This question comes as a companion of this one that regarded fastest sorting of a double array.

Now I want to get the top- k indices corresponding to the unsorted array.

I have implemented this version which (unfortunately) uses autoboxing and HashMap as proposed in some answers including this one :

HashMap<Double, Integer> map = new HashMap<Double, Integer>();
for(int i = 0; i < numClusters; i++) {
    map.put(scores[i], i);
}
Arrays.sort(scores);
HashSet<Integer> topPossibleClusters = new HashSet<Integer>();
for(int i = 0; i < numClusters; i++) {
    topPossibleClusters.add(map.get(scores[numClusters - (i+1)]));
}

As you can see this uses a HashMap with keys the Double values of the original array and as values the indices of the original array. So, after sorting the original array I just retrieve it from the map .

I also use HashSet as I am interested in deciding if an int is included in this set, using .contains() method. (I don't know if this makes a difference since as I mentioned in the other question my arrays are small -50 elements-). If this does not make a difference point it out though.

I am not interested in the value per se, only the indices.

My question is whether there is a faster approach to go with it?

This sort of interlinking/interlocking collections lends itself to fragile, easily broken, hard to debug, unmaintainable code.

Instead create an object:

class Data {
    double value;
    int originalIndex;
}

Create an array of Data objects storing the original value and index.

Sort them using a custom comparator that looks at data.value and sorts descending.

Now the top X items in your array are the ones you want and you can just look at the value and originalIndex as you need them.

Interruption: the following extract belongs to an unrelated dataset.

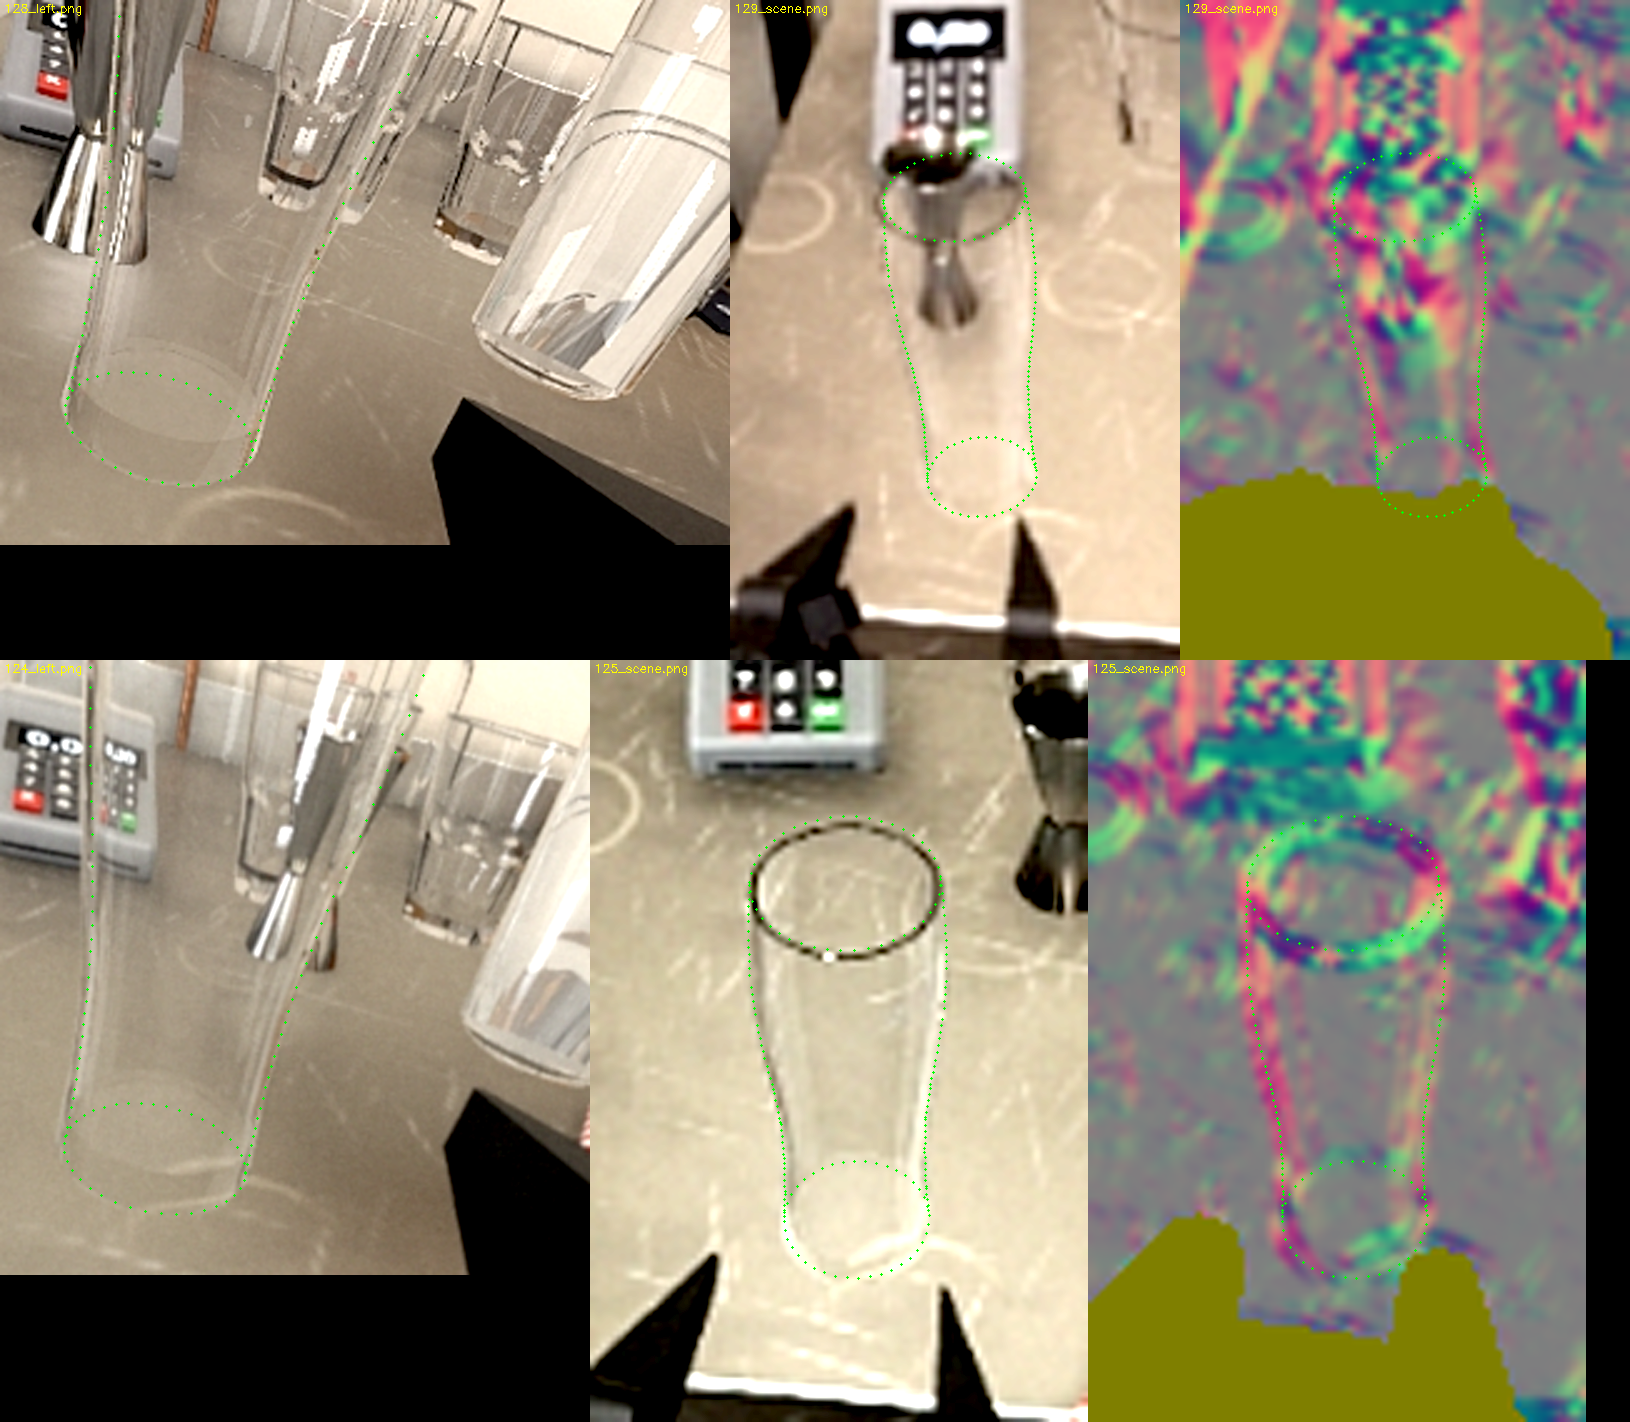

As Tim points out linking a multiple collections is rather errorprone. I would suggest using a TreeMap as this would allow for a standalone solution.

Lets say you have double[] data , first copy it to a TreeMap :

final TreeMap<Double, Integer> dataWithIndex = new TreeMap<>();
for(int i = 0; i < data.length; ++i) {
    dataWithIndex.put(data[i], i);
}

NB You can declare dataWithIndex as a NavigableMap to be less specific, but it's so much longer and it doesn't really add much as there is only one implementation in the JDK.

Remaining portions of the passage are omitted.